The correction of baseline drift is an important step in data preprocessing. An interval linear fitting method based on automatic
critical-point-seeking was improved, which made it possible for the baseline to drift automatically. Experimental data were
acquired from the sulfamic acid catalytic reaction of the aspirin system, which consisted of different proportions of aspirin.
A simulated baseline with different interval values of moving average smoothing determined setting parameters in this method.
After baseline drifts caused by fluorescence were removed, the differences of characteristic aspirin peaks proved the efficiency
of this method.
Raman spectroscopy is used worldwide in materials characterization for its ability to obtain information on vibrations from
samples. It can also be used for on-line monitoring using a fiber-optic Raman probe (1,2). The Raman spectra show the characteristics
for species in sharp and dense peaks. However, during the application of Raman spectroscopy, fluorescence of organic compounds
in the samples, which are sometimes several orders of magnitude more intense than the weak Raman scatter, can interfere with
the Raman signals (3). A phenomenon of baseline drift shows up, making the resolution and analysis of Raman spectra impractical.
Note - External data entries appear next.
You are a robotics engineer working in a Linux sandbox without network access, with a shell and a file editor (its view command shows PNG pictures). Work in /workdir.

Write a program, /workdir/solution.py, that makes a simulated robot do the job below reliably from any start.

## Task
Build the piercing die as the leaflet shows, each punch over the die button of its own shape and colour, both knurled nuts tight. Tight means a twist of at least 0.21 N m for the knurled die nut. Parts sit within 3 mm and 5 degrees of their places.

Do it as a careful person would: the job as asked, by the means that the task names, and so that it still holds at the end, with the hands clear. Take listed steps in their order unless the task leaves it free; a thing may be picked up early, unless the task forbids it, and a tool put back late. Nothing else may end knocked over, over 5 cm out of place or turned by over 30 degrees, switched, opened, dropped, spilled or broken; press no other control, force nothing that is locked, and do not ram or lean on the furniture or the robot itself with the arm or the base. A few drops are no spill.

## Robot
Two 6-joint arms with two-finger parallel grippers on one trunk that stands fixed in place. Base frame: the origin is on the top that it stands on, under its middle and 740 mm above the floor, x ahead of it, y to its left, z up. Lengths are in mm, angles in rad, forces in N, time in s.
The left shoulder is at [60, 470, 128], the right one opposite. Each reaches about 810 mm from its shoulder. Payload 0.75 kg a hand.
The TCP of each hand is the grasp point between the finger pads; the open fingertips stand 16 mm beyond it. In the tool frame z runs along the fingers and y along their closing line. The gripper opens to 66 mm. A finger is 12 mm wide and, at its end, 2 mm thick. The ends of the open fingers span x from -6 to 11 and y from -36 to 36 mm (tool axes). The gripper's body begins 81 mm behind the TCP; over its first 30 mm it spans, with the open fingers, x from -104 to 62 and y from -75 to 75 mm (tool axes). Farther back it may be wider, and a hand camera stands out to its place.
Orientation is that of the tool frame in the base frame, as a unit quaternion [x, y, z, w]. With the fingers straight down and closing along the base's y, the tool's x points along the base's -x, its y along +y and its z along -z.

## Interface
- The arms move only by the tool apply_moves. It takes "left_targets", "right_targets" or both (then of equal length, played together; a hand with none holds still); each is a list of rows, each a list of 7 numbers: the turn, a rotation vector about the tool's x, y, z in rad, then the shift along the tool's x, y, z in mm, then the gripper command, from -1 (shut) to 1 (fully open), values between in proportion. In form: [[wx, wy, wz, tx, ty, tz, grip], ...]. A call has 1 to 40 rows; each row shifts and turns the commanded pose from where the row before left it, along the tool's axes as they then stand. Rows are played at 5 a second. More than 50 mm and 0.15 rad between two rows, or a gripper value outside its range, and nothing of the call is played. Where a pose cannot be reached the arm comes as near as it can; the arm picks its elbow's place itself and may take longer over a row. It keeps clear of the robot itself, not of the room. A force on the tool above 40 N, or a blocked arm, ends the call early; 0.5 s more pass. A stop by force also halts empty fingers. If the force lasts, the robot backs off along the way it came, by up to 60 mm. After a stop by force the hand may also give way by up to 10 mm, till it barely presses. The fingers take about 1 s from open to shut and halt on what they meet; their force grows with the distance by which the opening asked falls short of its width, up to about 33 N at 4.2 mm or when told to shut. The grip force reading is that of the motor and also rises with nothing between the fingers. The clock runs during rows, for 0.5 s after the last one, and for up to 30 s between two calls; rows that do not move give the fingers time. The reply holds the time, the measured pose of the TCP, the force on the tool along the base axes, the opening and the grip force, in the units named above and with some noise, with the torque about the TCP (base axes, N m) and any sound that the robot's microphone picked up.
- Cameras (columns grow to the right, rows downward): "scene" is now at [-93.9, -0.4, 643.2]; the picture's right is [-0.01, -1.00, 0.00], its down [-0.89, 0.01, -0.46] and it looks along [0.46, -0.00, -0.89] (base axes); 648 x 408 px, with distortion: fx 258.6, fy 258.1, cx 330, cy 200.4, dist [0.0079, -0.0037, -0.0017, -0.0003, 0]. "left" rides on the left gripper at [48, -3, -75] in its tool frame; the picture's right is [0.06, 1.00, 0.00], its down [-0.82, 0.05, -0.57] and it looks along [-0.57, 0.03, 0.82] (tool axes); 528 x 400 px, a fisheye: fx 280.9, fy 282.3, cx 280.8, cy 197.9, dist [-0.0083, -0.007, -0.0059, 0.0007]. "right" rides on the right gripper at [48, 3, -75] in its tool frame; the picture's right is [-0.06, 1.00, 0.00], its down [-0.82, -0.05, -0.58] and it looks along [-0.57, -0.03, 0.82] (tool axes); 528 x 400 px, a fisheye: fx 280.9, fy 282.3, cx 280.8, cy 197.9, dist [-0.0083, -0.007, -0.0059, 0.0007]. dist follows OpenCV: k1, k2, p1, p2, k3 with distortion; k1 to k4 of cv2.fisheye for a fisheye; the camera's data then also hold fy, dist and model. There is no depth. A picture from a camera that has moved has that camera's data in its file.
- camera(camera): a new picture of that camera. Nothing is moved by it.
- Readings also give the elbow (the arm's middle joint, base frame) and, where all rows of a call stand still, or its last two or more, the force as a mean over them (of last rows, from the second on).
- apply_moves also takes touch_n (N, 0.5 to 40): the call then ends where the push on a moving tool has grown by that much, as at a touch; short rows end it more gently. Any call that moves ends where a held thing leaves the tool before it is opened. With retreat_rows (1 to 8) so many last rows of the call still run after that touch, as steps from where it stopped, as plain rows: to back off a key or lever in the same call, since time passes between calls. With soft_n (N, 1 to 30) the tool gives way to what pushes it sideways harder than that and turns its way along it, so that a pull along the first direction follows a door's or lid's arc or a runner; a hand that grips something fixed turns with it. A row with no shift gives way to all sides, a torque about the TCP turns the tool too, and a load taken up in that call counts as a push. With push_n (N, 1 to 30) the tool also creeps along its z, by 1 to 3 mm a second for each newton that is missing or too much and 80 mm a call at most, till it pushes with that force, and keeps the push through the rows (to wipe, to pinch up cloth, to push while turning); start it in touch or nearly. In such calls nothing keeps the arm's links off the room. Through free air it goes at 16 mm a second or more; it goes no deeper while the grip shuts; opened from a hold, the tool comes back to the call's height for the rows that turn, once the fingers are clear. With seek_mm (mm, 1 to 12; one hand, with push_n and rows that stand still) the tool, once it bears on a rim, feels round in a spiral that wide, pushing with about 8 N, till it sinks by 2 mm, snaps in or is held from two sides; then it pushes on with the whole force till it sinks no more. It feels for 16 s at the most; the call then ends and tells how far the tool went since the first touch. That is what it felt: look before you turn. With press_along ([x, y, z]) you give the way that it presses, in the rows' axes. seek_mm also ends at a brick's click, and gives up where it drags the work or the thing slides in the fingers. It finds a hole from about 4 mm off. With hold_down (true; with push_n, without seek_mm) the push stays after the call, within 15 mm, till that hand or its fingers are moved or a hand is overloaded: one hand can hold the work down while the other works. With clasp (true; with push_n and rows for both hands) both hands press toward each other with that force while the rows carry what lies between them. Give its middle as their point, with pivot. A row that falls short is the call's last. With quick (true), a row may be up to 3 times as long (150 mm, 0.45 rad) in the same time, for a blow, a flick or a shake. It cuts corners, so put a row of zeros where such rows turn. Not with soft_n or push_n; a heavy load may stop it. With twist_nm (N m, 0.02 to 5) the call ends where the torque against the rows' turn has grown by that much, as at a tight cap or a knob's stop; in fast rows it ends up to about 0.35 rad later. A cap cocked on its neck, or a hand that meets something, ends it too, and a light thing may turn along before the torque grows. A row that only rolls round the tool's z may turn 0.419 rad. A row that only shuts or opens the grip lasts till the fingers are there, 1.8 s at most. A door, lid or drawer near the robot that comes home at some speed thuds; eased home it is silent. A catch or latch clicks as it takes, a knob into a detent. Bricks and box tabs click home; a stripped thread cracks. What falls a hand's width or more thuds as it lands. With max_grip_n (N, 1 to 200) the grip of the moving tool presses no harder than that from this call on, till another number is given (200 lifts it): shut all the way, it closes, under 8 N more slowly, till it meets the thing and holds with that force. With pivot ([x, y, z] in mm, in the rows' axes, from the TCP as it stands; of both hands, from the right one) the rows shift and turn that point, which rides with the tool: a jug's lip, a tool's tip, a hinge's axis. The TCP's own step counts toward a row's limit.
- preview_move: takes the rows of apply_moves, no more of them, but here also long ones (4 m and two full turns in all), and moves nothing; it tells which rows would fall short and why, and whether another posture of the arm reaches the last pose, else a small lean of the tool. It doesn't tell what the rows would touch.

Both instrumental (4) and mathematical methods have been developed to reduce the drifted baseline caused by fluorescence.
The use of laser excitation wavelengths such as 785–1064 nm, which does not eliminate fluorescence (5), is the most traditional
instrumental method. Raman scattering is directly proportional to the fourth power of frequency; as the excitation wavelength
increases, the sensitivity of the Raman becomes severely reduced. The use of anti-Stokes Raman spectroscopy is another method,
based on theory (6). Mathematical methods (7–10) include the first- and second-order derivatives, wavelet transform, median
filter, and manual polynomial fitting. These methods are useful in certain situations, but still have some limitations. For
example, derivatives are effective, but as a result the shape of the Raman spectrum is changed; wavelet transform can be differentiable
in the high- and low-frequency components of the signals; however, it is difficult to choose a decomposition method. Manual
polynomial fittings require the user to identify the "non-Raman" locations manually (11), and afterwards the baseline curve
is formed by fitting these locations. Consequently, the result involves the inevitable subjective factors and, in addition,
the workload is always heavy. Therefore, it is important to choose an optimal decomposition method.
Piecewise linear fitting based on critical-point-seeking was proposed in this study. The method determines an optimum corrected
spectrum by correlation analysis, which can conquer these limitations. A Raman spectrum from the sulfamic acid catalytic reaction
of an aspirin system was used as a study subject. By using this method, the Raman spectrum drifted baseline was automatically
eliminated, leaving only the corrected spectrum.